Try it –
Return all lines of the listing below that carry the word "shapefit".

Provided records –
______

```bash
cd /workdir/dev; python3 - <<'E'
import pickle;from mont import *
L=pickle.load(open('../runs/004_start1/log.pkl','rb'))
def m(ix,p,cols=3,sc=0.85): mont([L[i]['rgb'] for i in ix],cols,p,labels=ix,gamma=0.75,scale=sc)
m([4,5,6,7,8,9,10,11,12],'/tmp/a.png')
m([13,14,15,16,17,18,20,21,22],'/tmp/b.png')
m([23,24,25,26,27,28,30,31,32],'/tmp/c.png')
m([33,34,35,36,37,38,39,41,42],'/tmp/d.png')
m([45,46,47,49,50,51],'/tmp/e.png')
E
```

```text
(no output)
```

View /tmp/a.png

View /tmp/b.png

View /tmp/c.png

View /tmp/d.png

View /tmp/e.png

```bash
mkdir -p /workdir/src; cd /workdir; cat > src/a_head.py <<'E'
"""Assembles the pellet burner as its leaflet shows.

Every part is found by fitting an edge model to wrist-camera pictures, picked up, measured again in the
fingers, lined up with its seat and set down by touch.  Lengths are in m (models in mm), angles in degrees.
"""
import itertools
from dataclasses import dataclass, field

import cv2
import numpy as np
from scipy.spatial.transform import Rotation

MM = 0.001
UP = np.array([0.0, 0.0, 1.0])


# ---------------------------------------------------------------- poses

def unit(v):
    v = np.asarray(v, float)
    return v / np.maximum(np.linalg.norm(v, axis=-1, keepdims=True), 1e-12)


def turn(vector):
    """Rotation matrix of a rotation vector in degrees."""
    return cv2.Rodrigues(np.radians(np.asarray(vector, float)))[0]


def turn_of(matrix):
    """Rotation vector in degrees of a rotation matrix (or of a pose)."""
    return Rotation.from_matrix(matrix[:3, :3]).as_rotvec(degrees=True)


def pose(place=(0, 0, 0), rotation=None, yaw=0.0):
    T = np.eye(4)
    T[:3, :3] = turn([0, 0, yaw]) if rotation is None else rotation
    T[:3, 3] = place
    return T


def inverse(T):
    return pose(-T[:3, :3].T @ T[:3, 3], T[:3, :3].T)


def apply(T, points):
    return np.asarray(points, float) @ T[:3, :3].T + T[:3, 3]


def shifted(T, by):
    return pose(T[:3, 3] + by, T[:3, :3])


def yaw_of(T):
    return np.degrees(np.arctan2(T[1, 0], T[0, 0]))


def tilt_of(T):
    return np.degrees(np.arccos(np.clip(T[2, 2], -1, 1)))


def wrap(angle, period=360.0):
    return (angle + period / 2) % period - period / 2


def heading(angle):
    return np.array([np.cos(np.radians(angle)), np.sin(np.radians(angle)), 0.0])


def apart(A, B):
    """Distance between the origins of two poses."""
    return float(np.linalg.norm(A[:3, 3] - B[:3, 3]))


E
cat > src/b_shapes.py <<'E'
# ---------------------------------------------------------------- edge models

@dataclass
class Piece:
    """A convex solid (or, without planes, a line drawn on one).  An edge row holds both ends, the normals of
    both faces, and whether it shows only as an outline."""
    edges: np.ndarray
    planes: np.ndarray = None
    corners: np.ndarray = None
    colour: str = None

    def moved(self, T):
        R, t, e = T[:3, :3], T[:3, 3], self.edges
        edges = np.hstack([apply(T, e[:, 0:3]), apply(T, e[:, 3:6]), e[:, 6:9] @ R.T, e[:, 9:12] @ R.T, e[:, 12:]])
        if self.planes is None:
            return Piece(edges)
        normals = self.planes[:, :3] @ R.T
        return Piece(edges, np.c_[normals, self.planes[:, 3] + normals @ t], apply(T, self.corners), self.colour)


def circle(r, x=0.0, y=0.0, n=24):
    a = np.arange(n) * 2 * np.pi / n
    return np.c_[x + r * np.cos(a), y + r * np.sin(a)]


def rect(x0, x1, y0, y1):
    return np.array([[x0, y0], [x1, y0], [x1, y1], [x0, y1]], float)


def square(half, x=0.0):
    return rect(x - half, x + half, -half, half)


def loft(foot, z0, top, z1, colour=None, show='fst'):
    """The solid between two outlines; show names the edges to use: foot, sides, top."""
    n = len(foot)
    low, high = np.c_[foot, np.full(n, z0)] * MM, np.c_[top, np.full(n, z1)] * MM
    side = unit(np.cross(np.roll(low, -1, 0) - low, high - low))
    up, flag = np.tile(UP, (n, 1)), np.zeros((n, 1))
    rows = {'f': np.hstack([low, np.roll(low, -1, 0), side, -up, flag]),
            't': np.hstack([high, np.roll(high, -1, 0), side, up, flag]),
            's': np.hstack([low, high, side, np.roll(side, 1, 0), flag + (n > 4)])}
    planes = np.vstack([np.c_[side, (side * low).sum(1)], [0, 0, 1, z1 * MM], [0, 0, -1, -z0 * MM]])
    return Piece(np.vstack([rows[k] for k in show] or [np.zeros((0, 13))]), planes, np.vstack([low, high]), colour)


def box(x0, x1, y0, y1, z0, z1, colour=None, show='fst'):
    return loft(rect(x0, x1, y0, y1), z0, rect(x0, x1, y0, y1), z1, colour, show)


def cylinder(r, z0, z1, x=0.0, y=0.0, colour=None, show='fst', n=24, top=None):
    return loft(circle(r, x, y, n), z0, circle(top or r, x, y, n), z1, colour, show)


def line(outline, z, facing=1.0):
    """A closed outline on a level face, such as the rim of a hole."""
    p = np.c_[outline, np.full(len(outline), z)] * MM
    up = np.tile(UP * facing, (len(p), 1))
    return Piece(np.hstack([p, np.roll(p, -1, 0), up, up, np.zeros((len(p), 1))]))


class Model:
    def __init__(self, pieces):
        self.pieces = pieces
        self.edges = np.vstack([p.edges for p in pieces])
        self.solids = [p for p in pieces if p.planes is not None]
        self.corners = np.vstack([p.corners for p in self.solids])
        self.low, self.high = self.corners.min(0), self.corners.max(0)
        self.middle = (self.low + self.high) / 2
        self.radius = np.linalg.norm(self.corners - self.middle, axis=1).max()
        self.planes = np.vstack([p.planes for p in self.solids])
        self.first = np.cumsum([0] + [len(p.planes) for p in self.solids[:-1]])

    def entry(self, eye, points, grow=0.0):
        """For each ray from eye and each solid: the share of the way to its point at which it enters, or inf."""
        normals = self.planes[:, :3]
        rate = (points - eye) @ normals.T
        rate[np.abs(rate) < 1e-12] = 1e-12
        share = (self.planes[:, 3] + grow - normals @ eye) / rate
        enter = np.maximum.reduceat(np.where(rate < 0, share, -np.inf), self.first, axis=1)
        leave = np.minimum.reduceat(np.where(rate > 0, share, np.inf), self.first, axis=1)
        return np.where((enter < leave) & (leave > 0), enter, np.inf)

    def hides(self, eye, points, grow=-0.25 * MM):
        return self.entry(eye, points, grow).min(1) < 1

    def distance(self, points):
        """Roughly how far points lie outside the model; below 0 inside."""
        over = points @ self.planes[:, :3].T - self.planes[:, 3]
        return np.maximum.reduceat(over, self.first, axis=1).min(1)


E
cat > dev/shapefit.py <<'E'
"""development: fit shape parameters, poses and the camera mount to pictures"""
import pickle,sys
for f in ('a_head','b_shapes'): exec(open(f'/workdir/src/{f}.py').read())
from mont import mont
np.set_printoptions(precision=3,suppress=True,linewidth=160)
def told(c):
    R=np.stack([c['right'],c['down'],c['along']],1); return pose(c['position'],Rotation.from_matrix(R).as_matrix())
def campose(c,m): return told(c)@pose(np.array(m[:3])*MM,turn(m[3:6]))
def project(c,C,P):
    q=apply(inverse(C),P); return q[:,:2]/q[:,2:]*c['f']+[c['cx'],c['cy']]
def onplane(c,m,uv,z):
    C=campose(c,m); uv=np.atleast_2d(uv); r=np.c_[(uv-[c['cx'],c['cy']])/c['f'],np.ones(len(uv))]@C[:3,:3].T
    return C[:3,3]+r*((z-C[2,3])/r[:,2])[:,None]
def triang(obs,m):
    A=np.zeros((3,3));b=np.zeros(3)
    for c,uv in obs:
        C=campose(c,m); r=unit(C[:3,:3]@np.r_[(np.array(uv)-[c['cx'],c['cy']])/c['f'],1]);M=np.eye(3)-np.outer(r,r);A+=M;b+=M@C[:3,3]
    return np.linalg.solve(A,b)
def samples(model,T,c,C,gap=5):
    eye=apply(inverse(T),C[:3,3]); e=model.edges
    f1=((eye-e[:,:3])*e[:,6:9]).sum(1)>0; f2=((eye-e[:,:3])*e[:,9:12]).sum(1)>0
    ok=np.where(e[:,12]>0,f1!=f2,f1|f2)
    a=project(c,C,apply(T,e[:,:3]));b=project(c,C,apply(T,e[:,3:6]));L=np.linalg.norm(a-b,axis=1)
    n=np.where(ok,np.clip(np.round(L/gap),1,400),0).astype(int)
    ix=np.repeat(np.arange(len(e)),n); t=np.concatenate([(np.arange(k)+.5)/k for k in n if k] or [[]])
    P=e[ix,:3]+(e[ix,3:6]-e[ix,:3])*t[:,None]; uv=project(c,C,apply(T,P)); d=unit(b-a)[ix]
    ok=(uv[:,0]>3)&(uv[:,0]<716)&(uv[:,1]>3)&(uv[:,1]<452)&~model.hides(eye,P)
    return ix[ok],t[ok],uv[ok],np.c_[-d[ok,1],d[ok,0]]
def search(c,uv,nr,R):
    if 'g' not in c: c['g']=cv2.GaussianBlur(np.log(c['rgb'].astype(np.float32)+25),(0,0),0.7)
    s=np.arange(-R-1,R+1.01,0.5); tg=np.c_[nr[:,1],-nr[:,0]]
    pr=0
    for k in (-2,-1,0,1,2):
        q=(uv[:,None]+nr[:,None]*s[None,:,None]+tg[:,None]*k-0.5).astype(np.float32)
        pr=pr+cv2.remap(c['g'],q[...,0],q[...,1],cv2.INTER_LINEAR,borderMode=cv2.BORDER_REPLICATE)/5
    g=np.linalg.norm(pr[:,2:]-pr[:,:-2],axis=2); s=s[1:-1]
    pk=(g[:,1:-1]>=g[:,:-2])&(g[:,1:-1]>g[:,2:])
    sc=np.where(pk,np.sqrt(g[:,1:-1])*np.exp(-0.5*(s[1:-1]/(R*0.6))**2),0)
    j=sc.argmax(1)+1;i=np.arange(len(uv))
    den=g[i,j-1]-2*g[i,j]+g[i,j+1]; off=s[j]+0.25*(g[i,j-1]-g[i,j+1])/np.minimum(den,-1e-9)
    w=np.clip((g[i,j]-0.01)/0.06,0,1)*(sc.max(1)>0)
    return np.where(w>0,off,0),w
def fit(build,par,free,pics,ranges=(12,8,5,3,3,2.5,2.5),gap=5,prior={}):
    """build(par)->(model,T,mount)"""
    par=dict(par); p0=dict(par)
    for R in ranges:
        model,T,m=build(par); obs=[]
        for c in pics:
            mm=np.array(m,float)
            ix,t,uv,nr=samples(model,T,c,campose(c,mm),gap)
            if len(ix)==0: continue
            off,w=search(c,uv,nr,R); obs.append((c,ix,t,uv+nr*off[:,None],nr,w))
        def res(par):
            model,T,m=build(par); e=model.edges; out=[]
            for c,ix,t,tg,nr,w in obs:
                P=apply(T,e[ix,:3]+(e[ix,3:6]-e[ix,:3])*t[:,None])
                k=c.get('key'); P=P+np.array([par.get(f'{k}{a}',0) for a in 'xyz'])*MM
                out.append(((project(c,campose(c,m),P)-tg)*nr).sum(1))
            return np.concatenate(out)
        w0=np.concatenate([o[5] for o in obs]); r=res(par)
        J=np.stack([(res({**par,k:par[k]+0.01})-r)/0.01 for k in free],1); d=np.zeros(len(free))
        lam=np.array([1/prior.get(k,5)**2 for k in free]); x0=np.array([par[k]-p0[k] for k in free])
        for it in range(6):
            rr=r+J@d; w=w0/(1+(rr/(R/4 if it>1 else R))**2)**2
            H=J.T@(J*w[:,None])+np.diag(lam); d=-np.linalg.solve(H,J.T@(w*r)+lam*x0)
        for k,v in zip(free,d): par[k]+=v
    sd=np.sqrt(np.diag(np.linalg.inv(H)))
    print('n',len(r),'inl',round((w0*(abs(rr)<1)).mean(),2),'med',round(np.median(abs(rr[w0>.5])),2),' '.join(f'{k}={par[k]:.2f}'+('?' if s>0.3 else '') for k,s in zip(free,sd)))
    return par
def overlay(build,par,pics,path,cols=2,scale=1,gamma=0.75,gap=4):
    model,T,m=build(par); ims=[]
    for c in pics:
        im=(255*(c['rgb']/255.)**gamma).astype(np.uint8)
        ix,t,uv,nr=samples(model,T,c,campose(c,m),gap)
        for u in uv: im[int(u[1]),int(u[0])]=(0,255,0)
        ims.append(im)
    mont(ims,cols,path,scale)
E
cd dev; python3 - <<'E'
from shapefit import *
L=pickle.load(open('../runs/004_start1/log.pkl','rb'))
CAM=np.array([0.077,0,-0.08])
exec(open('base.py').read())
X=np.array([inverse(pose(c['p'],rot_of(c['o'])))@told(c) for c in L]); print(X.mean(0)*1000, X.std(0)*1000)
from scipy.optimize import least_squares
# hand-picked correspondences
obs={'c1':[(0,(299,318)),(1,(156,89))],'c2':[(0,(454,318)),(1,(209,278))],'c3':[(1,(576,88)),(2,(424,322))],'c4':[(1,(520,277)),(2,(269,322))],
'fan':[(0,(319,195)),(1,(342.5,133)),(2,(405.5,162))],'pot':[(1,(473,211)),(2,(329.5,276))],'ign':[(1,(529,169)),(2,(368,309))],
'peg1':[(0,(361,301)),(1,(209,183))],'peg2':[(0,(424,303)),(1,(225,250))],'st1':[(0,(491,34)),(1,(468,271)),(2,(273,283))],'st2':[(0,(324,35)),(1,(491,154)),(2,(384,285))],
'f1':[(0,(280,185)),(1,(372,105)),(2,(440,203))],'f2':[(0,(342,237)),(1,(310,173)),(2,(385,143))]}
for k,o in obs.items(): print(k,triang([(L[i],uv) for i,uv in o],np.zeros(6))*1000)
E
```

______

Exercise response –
cat > dev/shapefit.py <<'E'
from shapefit import *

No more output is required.